Ebola has made me realize that I fear surrendering my entire life to God.

Wednesday, April 23, 2014

3+4=7 Coincidence?

There are four cardinal directions. North , South, East and West
There are four Cardinal Virtues: Prudence, Temperance, Fortitude, and Justice

The first set shows man how to get places on this earth, and where things are relative to each other.
The second set is handy when living in society, they are like a key or guide to relating well with others in a community.

There are three directions in space: x,y and z
There are three Theological Virtues: Faith, Hope, and Charity

The first set orients one where they are in space and time and motion
The second set orients the self to an ordered perception of themselves within time space and history.

The cardinal directions helps us live well with each other in the flesh and material world
The "tri-oriental" directions help us live well with ourselves, created in the image and likeness of God.
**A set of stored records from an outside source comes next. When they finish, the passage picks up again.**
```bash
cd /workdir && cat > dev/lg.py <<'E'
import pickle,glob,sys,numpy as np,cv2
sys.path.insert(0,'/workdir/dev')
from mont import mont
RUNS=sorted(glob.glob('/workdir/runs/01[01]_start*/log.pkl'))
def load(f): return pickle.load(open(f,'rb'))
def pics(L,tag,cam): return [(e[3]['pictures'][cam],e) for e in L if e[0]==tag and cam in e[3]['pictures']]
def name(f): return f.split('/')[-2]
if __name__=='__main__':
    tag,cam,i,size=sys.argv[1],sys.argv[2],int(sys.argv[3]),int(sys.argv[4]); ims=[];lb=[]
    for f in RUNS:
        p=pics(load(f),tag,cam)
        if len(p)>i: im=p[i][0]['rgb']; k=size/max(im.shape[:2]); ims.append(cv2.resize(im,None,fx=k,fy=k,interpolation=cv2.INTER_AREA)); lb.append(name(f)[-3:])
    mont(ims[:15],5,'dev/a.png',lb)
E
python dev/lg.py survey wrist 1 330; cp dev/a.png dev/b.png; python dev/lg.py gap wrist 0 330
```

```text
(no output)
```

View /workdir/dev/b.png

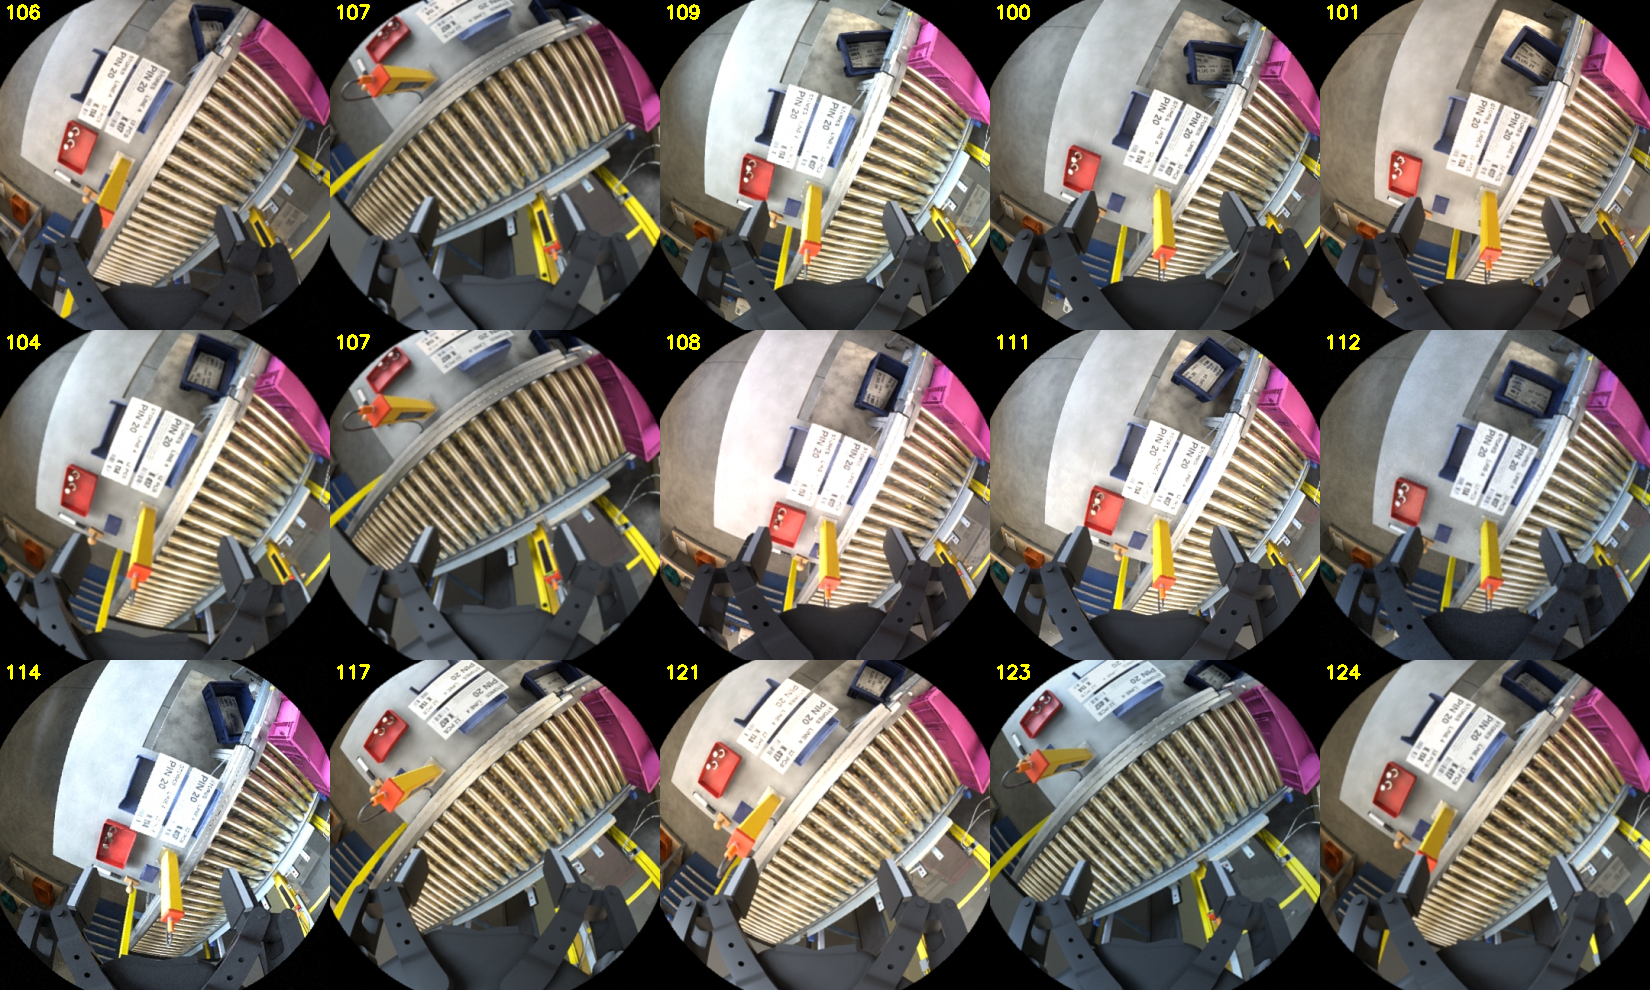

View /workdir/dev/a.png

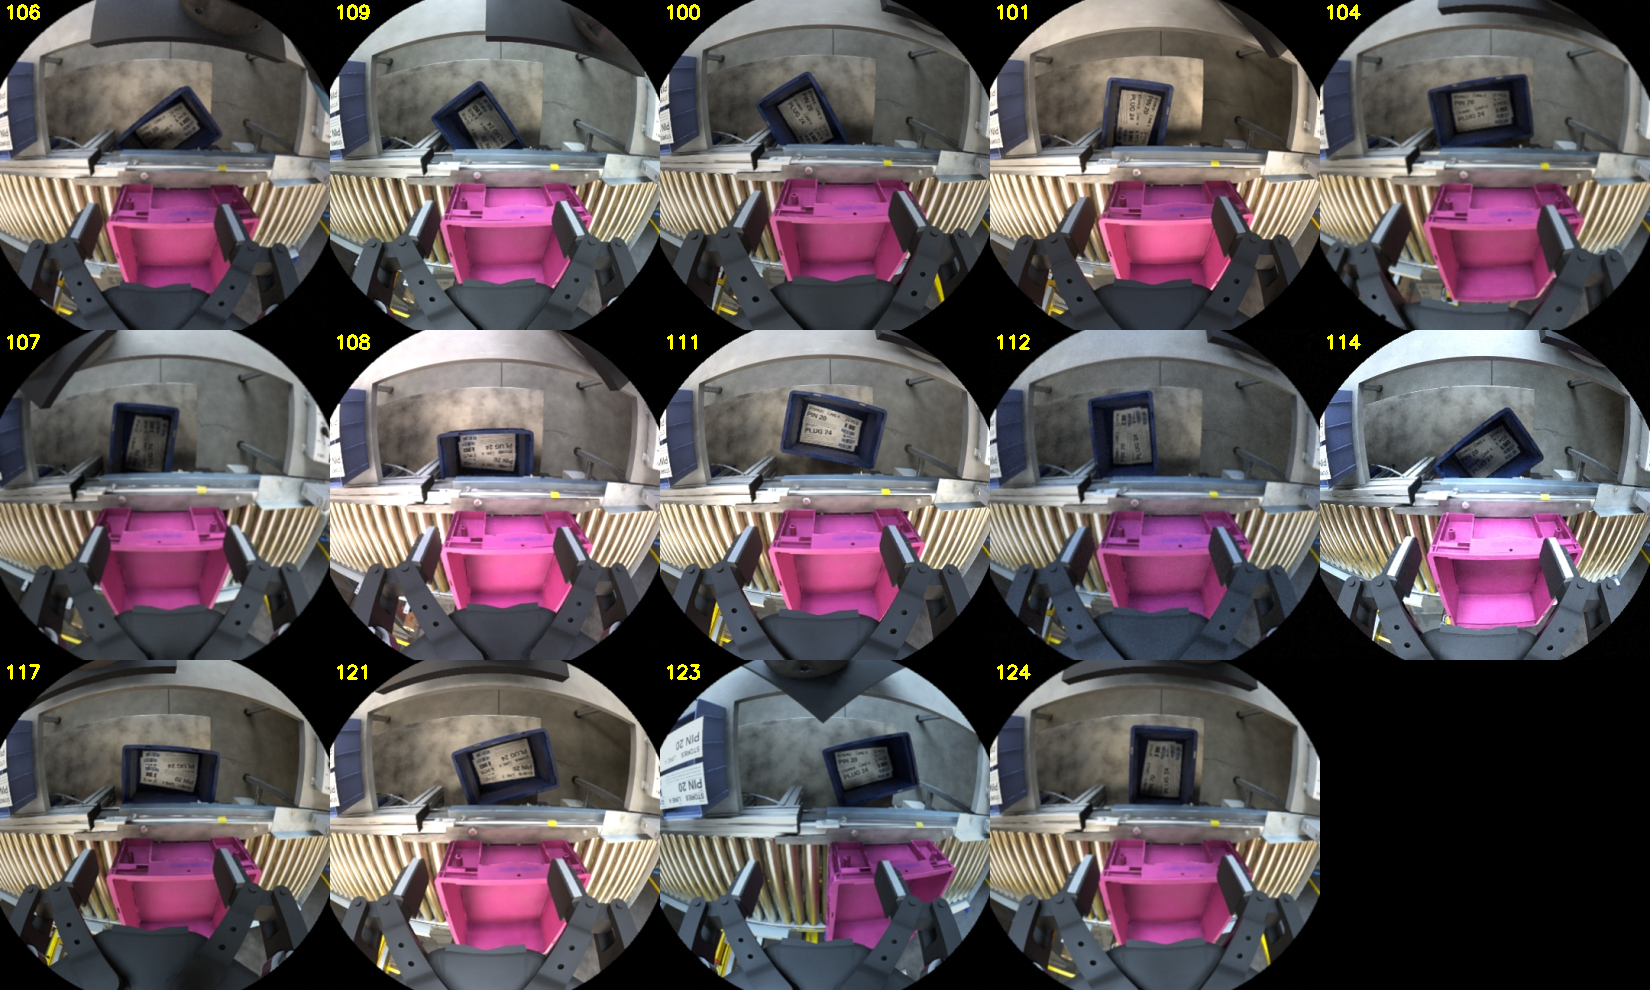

Perhaps this is why 7 is considered a "lucky" or "good" or  "perfect" or "religious" number
7 = 3+4 

Could 7 be a sum of how man is to live in a way that fares well for his society and soul. 


For fun: but not random

North: Prudence
because Prudence or Wisdom is that which we generally tend to ask from above.

Temperance: South 
because temperance has to do with our daily lives down on earth and involves our basic material needs and goods. (food,reproduction,provision)

Fortitude: East 
Just as the rising sun may grant us new hope, so does Fortitude help us stand bright in the darkest situations and move forward.

Justice: West 
Justice is an active force. Just as the sun sets and emits red light, so are we willing to shed blood and give our all to the last dying day in the name of Justice.







Monday, April 21, 2014

Primary Things

Colors. I like colors.
Colors are like numbers to me.
I wonder how many colors there are. 

There are only so many different wavelengths of light 
that we can identify as distinct colors. 
That is because our eyes can only receive a certain range of  wavelengths 
in which our brain translates to images and color.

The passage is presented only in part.